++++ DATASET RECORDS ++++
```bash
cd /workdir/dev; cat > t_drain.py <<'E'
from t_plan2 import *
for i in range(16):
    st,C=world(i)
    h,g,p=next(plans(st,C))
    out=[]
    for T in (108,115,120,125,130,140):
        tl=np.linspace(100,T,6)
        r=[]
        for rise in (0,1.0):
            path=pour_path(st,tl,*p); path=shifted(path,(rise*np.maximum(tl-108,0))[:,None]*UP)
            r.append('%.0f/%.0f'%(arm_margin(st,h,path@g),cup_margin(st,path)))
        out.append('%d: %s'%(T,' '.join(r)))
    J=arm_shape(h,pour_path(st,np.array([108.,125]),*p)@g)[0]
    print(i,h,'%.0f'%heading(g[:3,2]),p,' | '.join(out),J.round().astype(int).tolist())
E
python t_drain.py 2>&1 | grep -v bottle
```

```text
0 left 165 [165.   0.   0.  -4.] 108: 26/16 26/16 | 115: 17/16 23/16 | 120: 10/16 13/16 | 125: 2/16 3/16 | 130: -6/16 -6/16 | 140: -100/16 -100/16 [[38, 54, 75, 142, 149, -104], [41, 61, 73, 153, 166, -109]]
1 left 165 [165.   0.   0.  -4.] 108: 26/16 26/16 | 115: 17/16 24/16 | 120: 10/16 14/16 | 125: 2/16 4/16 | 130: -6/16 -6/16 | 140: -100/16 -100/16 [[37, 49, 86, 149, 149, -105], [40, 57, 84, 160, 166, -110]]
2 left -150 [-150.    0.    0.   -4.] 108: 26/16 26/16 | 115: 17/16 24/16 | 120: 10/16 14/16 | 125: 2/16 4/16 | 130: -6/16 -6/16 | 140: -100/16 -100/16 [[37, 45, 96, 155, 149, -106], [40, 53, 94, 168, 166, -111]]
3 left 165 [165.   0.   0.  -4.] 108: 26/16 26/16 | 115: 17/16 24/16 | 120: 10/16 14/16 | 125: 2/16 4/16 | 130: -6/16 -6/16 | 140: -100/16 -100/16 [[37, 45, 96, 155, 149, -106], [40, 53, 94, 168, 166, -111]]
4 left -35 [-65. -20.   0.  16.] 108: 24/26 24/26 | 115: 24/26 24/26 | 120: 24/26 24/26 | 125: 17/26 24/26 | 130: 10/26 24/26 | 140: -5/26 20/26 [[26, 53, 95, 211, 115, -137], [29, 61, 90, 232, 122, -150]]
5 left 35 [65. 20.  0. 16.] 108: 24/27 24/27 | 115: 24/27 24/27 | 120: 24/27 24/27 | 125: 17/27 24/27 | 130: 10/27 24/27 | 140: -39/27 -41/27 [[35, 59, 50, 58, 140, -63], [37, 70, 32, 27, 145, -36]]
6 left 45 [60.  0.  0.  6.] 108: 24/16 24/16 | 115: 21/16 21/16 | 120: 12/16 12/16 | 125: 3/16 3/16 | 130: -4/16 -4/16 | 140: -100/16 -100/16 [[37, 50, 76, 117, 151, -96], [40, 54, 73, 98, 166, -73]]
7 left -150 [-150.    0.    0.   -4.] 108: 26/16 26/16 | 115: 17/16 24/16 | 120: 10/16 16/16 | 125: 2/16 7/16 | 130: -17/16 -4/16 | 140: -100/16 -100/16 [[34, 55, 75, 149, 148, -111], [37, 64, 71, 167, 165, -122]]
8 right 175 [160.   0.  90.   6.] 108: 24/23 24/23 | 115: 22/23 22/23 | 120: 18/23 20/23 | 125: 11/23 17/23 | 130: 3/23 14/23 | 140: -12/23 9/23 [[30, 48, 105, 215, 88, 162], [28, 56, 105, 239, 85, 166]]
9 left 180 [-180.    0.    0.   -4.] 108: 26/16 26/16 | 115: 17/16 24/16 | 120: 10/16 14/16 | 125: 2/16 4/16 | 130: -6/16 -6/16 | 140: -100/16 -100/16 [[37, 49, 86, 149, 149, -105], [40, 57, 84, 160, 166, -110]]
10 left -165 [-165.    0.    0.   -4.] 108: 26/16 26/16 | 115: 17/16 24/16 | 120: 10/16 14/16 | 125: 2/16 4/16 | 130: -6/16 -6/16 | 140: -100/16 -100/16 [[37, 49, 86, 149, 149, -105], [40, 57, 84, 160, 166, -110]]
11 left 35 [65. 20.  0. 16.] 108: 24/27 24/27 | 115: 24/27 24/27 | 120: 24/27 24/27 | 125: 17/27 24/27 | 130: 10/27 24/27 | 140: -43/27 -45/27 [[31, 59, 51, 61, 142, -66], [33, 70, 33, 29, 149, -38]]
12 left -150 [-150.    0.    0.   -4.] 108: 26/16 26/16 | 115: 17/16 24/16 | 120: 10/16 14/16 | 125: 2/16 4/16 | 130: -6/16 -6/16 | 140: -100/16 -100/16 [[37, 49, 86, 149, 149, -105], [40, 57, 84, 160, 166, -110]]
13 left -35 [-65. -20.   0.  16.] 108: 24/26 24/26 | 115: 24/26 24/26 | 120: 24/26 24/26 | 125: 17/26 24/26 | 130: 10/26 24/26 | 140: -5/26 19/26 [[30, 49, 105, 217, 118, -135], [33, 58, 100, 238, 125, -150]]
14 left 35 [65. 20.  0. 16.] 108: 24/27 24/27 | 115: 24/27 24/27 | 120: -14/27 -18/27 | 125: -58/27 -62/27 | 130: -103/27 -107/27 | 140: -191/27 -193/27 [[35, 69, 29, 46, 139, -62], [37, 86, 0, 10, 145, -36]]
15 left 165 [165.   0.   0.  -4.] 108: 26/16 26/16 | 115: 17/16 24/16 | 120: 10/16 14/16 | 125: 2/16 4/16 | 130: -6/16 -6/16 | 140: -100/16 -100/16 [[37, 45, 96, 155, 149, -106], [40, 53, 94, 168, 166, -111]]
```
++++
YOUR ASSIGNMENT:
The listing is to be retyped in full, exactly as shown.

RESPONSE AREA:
```bash
cd /workdir/dev; cat > t_drain.py <<'E'
from t_plan2 import *
for i in range(16):
    st,C=world(i)
    h,g,p=next(plans(st,C))
    out=[]
    for T in (108,115,120,125,130,140):
        tl=np.linspace(100,T,6)
        r=[]
        for rise in (0,1.0):
            path=pour_path(st,tl,*p); path=shifted(path,(rise*np.maximum(tl-108,0))[:,None]*UP)
            r.append('%.0f/%.0f'%(arm_margin(st,h,path@g),cup_margin(st,path)))
        out.append('%d: %s'%(T,' '.join(r)))
    J=arm_shape(h,pour_path(st,np.array([108.,125]),*p)@g)[0]
    print(i,h,'%.0f'%heading(g[:3,2]),p,' | '.join(out),J.round().astype(int).tolist())
E
python t_drain.py 2>&1 | grep -v bottle
```

```text
0 left 165 [165.   0.   0.  -4.] 108: 26/16 26/16 | 115: 17/16 23/16 | 120: 10/16 13/16 | 125: 2/16 3/16 | 130: -6/16 -6/16 | 140: -100/16 -100/16 [[38, 54, 75, 142, 149, -104], [41, 61, 73, 153, 166, -109]]
1 left 165 [165.   0.   0.  -4.] 108: 26/16 26/16 | 115: 17/16 24/16 | 120: 10/16 14/16 | 125: 2/16 4/16 | 130: -6/16 -6/16 | 140: -100/16 -100/16 [[37, 49, 86, 149, 149, -105], [40, 57, 84, 160, 166, -110]]
2 left -150 [-150.    0.    0.   -4.] 108: 26/16 26/16 | 115: 17/16 24/16 | 120: 10/16 14/16 | 125: 2/16 4/16 | 130: -6/16 -6/16 | 140: -100/16 -100/16 [[37, 45, 96, 155, 149, -106], [40, 53, 94, 168, 166, -111]]
3 left 165 [165.   0.   0.  -4.] 108: 26/16 26/16 | 115: 17/16 24/16 | 120: 10/16 14/16 | 125: 2/16 4/16 | 130: -6/16 -6/16 | 140: -100/16 -100/16 [[37, 45, 96, 155, 149, -106], [40, 53, 94, 168, 166, -111]]
4 left -35 [-65. -20.   0.  16.] 108: 24/26 24/26 | 115: 24/26 24/26 | 120: 24/26 24/26 | 125: 17/26 24/26 | 130: 10/26 24/26 | 140: -5/26 20/26 [[26, 53, 95, 211, 115, -137], [29, 61, 90, 232, 122, -150]]
5 left 35 [65. 20.  0. 16.] 108: 24/27 24/27 | 115: 24/27 24/27 | 120: 24/27 24/27 | 125: 17/27 24/27 | 130: 10/27 24/27 | 140: -39/27 -41/27 [[35, 59, 50, 58, 140, -63], [37, 70, 32, 27, 145, -36]]
6 left 45 [60.  0.  0.  6.] 108: 24/16 24/16 | 115: 21/16 21/16 | 120: 12/16 12/16 | 125: 3/16 3/16 | 130: -4/16 -4/16 | 140: -100/16 -100/16 [[37, 50, 76, 117, 151, -96], [40, 54, 73, 98, 166, -73]]
7 left -150 [-150.    0.    0.   -4.] 108: 26/16 26/16 | 115: 17/16 24/16 | 120: 10/16 16/16 | 125: 2/16 7/16 | 130: -17/16 -4/16 | 140: -100/16 -100/16 [[34, 55, 75, 149, 148, -111], [37, 64, 71, 167, 165, -122]]
8 right 175 [160.   0.  90.   6.] 108: 24/23 24/23 | 115: 22/23 22/23 | 120: 18/23 20/23 | 125: 11/23 17/23 | 130: 3/23 14/23 | 140: -12/23 9/23 [[30, 48, 105, 215, 88, 162], [28, 56, 105, 239, 85, 166]]
9 left 180 [-180.    0.    0.   -4.] 108: 26/16 26/16 | 115: 17/16 24/16 | 120: 10/16 14/16 | 125: 2/16 4/16 | 130: -6/16 -6/16 | 140: -100/16 -100/16 [[37, 49, 86, 149, 149, -105], [40, 57, 84, 160, 166, -110]]
10 left -165 [-165.    0.    0.   -4.] 108: 26/16 26/16 | 115: 17/16 24/16 | 120: 10/16 14/16 | 125: 2/16 4/16 | 130: -6/16 -6/16 | 140: -100/16 -100/16 [[37, 49, 86, 149, 149, -105], [40, 57, 84, 160, 166, -110]]
11 left 35 [65. 20.  0. 16.] 108: 24/27 24/27 | 115: 24/27 24/27 | 120: 24/27 24/27 | 125: 17/27 24/27 | 130: 10/27 24/27 | 140: -43/27 -45/27 [[31, 59, 51, 61, 142, -66], [33, 70, 33, 29, 149, -38]]
12 left -150 [-150.    0.    0.   -4.] 108: 26/16 26/16 | 115: 17/16 24/16 | 120: 10/16 14/16 | 125: 2/16 4/16 | 130: -6/16 -6/16 | 140: -100/16 -100/16 [[37, 49, 86, 149, 149, -105], [40, 57, 84, 160, 166, -110]]
13 left -35 [-65. -20.   0.  16.] 108: 24/26 24/26 | 115: 24/26 24/26 | 120: 24/26 24/26 | 125: 17/26 24/26 | 130: 10/26 24/26 | 140: -5/26 19/26 [[30, 49, 105, 217, 118, -135], [33, 58, 100, 238, 125, -150]]
14 left 35 [65. 20.  0. 16.] 108: 24/27 24/27 | 115: 24/27 24/27 | 120: -14/27 -18/27 | 125: -58/27 -62/27 | 130: -103/27 -107/27 | 140: -191/27 -193/27 [[35, 69, 29, 46, 139, -62], [37, 86, 0, 10, 145, -36]]
15 left 165 [165.   0.   0.  -4.] 108: 26/16 26/16 | 115: 17/16 24/16 | 120: 10/16 14/16 | 125: 2/16 4/16 | 130: -6/16 -6/16 | 140: -100/16 -100/16 [[37, 45, 96, 155, 149, -106], [40, 53, 94, 168, 166, -111]]
```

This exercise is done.